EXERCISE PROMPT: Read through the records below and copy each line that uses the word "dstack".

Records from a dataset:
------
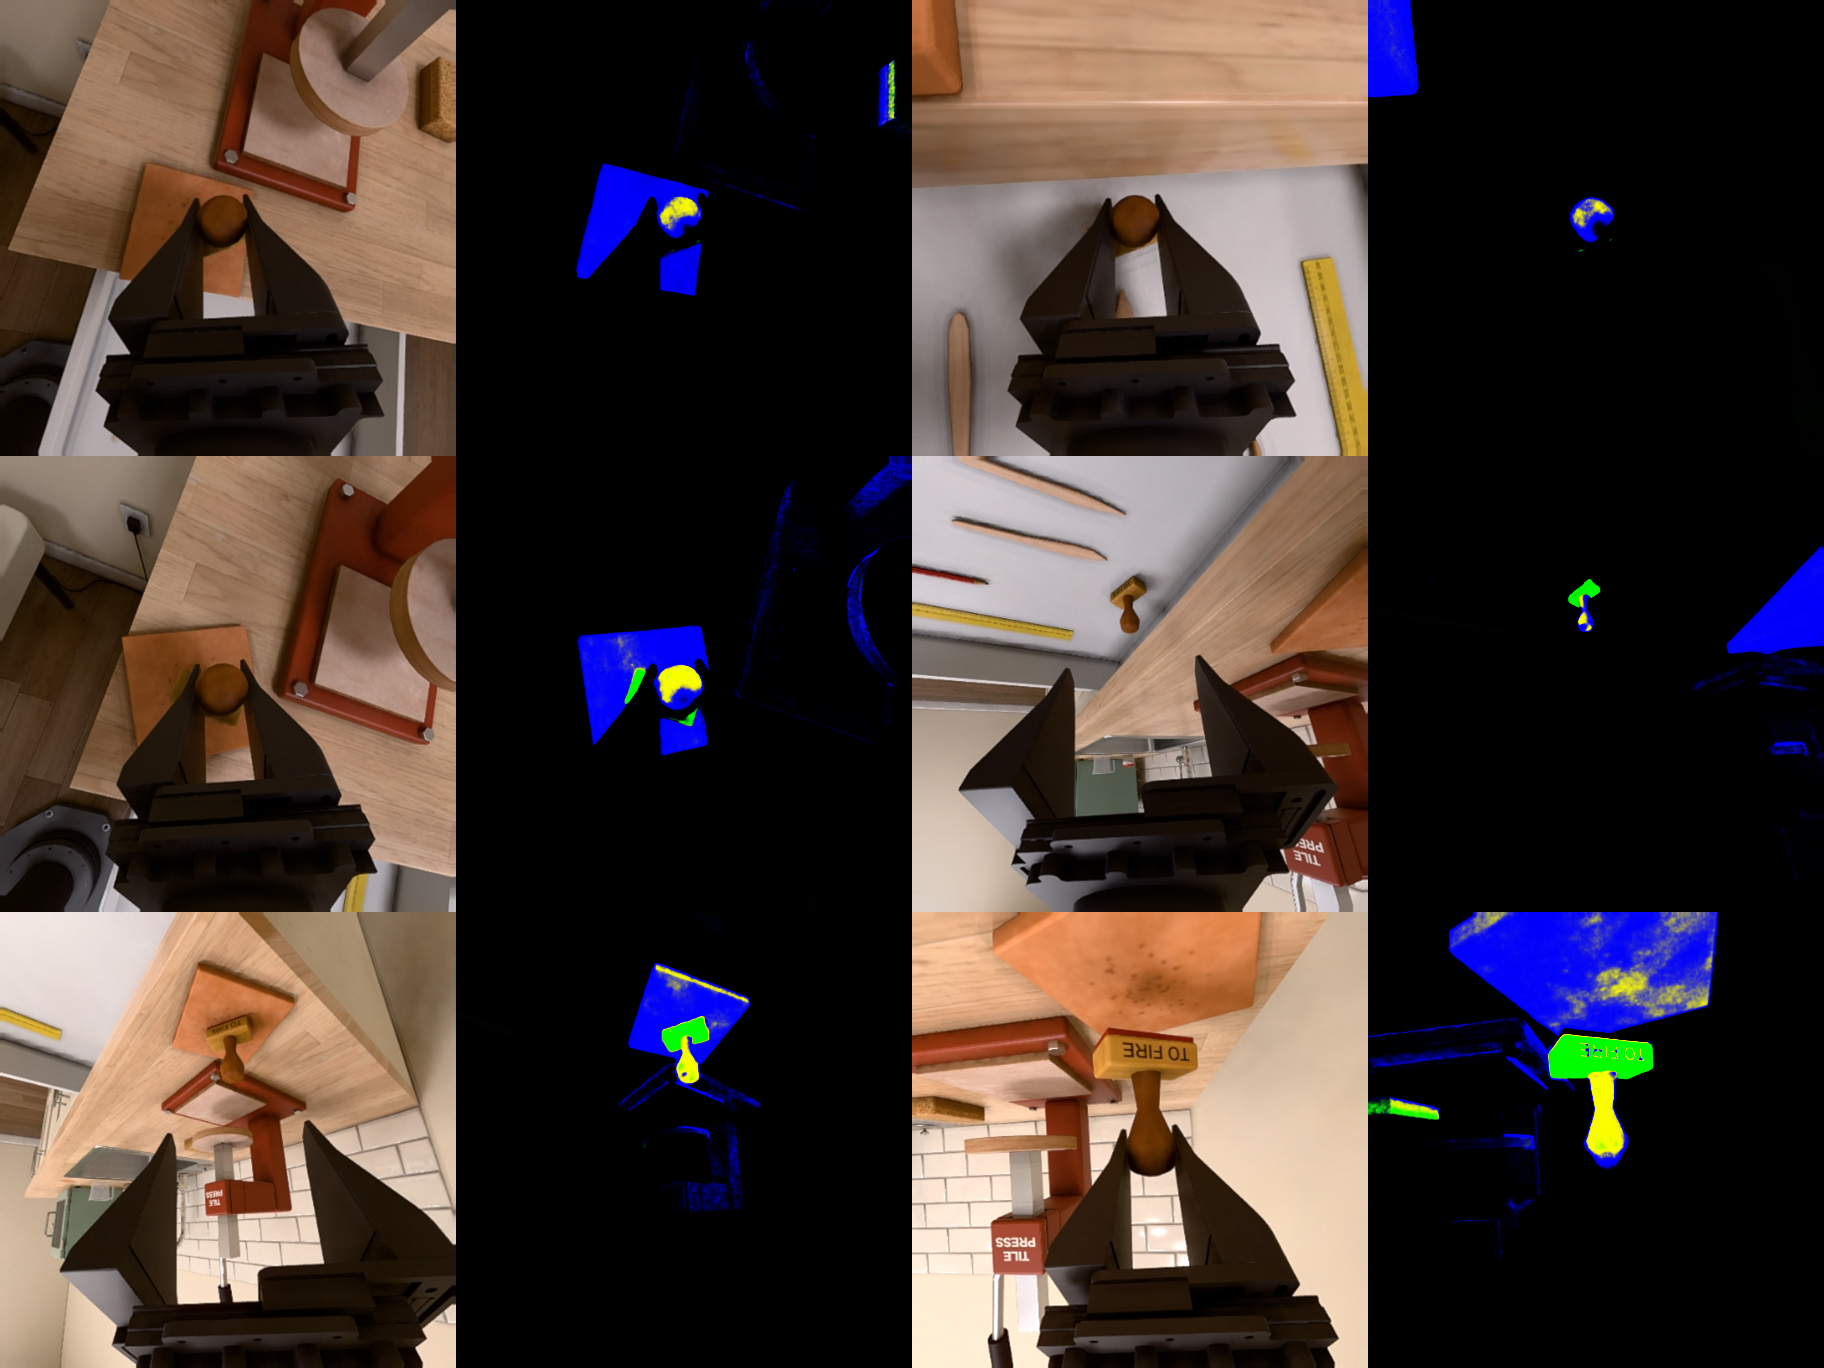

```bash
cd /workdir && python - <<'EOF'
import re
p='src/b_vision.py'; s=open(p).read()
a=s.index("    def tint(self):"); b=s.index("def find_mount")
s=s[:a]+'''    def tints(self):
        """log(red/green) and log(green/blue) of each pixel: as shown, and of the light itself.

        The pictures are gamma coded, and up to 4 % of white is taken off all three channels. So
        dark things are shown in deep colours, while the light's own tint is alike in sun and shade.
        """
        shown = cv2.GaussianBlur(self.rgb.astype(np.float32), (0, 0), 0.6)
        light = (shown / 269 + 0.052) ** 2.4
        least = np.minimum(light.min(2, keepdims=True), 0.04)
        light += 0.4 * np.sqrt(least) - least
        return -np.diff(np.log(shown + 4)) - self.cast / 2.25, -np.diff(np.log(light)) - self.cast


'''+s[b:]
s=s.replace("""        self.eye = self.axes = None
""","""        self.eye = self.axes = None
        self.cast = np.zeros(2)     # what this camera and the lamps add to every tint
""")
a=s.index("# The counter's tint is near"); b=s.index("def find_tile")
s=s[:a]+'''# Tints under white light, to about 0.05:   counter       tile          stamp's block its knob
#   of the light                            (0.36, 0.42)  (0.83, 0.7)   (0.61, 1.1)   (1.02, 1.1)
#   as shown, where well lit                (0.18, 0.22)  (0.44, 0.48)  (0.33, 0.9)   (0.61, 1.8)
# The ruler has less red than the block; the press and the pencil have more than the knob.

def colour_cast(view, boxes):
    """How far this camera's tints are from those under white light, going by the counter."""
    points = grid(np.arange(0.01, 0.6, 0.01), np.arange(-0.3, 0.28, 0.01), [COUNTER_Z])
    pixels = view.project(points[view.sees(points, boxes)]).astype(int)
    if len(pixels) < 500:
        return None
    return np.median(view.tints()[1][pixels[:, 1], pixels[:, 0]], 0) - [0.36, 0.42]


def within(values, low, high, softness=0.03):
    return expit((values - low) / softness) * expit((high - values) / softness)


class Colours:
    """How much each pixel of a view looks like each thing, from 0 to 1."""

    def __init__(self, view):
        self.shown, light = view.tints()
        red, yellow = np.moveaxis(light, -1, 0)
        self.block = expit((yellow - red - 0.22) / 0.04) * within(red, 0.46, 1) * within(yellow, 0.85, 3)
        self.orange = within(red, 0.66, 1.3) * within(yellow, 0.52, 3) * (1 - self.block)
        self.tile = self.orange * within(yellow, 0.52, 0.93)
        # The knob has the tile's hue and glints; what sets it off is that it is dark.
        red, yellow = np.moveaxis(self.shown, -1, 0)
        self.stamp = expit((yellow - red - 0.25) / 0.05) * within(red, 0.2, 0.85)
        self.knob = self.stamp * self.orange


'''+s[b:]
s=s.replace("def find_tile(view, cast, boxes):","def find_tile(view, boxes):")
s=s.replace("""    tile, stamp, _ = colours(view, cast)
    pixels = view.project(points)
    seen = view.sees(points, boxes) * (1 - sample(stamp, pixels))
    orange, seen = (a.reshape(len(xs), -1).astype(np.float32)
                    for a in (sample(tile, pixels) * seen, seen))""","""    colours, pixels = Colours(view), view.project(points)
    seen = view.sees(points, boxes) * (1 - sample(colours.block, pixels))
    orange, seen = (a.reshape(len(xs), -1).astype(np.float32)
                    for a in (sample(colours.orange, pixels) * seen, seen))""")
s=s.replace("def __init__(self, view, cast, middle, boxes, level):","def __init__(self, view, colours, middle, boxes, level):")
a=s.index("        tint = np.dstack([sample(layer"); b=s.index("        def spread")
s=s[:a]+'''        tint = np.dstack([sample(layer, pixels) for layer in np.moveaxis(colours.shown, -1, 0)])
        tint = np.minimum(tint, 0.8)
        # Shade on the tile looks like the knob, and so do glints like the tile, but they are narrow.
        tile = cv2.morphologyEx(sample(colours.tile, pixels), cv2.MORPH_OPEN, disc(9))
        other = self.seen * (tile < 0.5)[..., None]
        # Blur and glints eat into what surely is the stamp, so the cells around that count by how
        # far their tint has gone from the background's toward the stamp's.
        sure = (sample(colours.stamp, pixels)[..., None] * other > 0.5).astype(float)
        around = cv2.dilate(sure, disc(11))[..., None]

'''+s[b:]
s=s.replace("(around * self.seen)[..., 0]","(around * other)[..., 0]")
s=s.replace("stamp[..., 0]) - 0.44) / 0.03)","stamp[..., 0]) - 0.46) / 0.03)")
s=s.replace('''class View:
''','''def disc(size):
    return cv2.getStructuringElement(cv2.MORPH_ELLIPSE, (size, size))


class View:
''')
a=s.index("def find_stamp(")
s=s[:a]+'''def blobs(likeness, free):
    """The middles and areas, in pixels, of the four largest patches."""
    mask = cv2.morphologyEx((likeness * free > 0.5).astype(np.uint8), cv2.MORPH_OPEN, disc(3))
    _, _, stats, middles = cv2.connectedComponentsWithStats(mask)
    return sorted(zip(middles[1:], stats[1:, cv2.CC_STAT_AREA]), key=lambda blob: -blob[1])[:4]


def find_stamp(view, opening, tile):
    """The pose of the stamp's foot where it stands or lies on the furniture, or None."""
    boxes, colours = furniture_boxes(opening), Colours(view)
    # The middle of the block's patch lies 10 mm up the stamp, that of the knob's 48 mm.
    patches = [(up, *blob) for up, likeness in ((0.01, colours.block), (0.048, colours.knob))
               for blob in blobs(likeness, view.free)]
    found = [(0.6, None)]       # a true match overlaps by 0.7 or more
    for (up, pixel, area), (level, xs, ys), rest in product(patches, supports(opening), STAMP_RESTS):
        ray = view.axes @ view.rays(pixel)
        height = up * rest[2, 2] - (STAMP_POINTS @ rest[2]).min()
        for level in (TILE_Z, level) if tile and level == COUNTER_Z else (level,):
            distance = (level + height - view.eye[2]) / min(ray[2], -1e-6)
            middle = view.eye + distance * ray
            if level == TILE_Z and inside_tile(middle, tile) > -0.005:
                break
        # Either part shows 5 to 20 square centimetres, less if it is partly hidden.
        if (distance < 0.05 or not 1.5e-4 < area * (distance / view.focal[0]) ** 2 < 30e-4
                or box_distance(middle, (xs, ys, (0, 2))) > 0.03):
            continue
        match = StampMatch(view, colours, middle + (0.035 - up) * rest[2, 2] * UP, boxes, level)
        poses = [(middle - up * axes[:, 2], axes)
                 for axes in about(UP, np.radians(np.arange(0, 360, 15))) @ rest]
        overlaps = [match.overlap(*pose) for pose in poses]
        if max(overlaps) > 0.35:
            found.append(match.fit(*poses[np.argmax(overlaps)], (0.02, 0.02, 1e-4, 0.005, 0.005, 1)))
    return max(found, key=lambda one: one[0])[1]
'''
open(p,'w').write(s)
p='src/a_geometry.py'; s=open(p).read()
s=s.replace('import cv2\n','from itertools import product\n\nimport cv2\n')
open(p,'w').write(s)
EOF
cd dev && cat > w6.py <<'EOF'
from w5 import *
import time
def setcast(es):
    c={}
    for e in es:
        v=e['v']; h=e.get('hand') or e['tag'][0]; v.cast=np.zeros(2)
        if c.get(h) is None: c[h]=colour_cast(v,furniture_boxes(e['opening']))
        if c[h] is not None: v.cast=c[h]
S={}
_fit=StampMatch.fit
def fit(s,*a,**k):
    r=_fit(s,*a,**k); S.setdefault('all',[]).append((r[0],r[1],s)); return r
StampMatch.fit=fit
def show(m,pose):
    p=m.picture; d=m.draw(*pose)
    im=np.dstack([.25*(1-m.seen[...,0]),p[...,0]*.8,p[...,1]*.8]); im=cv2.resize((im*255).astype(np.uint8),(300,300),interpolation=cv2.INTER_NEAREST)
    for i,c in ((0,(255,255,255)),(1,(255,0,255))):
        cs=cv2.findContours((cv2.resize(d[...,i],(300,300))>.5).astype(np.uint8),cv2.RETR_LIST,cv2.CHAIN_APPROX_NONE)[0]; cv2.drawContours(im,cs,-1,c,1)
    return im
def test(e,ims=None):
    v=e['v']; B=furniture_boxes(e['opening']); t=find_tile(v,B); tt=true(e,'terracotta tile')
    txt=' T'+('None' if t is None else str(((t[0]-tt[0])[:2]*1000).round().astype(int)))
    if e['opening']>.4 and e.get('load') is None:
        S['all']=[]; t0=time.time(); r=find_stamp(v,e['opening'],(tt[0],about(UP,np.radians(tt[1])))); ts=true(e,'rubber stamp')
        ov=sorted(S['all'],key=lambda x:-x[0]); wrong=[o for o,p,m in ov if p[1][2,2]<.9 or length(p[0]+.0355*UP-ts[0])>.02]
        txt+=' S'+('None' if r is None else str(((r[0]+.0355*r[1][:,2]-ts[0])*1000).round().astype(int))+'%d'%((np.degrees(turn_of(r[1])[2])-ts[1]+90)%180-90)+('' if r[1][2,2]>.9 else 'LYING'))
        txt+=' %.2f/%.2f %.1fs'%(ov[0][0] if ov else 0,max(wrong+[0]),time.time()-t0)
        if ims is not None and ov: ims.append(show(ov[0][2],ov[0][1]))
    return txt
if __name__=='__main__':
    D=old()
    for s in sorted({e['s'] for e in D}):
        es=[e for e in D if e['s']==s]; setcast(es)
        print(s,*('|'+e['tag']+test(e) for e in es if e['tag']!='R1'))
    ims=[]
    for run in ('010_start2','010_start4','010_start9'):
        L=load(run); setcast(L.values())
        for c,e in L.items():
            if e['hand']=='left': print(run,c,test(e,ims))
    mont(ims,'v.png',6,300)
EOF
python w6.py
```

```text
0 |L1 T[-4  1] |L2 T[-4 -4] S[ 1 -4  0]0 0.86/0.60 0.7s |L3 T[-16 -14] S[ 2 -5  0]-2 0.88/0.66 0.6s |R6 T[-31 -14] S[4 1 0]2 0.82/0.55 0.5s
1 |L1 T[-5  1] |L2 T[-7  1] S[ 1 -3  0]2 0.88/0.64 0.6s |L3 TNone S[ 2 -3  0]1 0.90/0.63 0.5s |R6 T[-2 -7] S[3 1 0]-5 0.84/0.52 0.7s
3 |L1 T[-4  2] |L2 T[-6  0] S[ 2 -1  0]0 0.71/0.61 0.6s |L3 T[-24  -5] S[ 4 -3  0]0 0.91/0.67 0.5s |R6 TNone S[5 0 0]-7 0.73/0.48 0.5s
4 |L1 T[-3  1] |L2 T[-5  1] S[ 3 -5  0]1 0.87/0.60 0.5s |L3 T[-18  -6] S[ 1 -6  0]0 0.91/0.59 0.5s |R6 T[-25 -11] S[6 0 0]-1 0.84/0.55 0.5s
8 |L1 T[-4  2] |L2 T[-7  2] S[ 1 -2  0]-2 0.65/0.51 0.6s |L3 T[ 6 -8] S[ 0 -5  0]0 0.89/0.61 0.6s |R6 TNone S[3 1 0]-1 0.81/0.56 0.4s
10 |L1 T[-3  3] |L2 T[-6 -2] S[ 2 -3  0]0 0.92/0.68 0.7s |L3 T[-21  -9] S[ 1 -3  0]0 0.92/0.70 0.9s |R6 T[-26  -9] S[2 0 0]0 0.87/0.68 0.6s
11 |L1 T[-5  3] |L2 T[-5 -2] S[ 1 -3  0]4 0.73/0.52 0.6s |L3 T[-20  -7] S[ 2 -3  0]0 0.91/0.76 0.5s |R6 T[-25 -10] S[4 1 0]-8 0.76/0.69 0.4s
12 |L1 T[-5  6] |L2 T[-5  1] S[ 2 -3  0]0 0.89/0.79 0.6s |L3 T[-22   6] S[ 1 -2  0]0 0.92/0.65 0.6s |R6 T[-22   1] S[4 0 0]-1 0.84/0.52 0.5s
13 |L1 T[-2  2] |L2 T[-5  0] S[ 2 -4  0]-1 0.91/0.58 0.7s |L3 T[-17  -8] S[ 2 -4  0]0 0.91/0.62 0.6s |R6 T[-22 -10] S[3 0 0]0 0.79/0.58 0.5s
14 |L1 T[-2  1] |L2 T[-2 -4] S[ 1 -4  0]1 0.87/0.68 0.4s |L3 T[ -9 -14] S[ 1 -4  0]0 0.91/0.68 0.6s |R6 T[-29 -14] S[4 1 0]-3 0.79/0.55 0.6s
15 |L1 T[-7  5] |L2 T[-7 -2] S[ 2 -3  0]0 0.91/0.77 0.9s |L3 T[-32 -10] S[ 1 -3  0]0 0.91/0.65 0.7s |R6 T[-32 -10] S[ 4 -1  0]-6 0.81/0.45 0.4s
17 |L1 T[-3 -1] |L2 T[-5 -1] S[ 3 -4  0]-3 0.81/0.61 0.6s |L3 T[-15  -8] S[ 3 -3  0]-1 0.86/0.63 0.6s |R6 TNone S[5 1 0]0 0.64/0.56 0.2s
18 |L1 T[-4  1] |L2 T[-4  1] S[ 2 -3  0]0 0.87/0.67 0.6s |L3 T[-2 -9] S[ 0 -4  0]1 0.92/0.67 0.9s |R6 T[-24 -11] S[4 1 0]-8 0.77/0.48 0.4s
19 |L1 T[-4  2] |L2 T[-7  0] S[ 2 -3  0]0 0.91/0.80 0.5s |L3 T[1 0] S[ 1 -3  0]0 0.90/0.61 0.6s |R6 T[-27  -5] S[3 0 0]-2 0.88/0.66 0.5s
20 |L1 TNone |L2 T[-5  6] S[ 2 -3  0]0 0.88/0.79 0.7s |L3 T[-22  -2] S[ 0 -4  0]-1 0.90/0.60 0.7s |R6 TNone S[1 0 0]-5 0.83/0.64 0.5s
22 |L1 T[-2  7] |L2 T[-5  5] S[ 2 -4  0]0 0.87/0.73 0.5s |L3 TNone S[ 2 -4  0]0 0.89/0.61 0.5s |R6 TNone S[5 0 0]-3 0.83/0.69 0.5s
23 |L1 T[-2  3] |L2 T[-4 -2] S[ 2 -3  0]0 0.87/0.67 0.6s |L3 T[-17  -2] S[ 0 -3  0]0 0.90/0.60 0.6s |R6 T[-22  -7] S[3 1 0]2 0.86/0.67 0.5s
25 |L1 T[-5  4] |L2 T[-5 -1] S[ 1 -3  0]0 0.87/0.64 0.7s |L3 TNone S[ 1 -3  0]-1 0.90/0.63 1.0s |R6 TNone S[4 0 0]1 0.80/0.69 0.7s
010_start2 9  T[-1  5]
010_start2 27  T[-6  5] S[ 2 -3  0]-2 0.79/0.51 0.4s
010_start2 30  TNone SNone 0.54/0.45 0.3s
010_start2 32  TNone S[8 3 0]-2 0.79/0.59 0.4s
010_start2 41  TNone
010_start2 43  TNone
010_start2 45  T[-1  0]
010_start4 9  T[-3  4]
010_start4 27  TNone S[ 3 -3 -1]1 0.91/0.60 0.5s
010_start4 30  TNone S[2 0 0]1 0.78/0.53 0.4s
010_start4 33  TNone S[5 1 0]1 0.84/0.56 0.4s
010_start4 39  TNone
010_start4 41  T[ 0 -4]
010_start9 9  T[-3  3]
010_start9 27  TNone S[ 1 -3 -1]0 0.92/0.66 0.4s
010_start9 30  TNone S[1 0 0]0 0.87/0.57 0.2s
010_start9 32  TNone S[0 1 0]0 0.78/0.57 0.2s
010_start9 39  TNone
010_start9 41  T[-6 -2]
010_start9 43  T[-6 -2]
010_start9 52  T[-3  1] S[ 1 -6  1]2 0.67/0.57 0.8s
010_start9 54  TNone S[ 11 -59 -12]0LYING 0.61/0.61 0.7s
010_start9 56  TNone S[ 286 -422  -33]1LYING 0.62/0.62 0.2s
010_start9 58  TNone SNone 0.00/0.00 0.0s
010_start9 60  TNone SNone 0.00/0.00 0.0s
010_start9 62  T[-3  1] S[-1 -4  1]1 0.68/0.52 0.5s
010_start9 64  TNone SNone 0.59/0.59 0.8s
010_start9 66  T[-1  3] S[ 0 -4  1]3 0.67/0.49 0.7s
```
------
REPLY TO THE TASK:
a=s.index("        tint = np.dstack([sample(layer"); b=s.index("        def spread")
s=s[:a]+'''        tint = np.dstack([sample(layer, pixels) for layer in np.moveaxis(colours.shown, -1, 0)])
    im=np.dstack([.25*(1-m.seen[...,0]),p[...,0]*.8,p[...,1]*.8]); im=cv2.resize((im*255).astype(np.uint8),(300,300),interpolation=cv2.INTER_NEAREST)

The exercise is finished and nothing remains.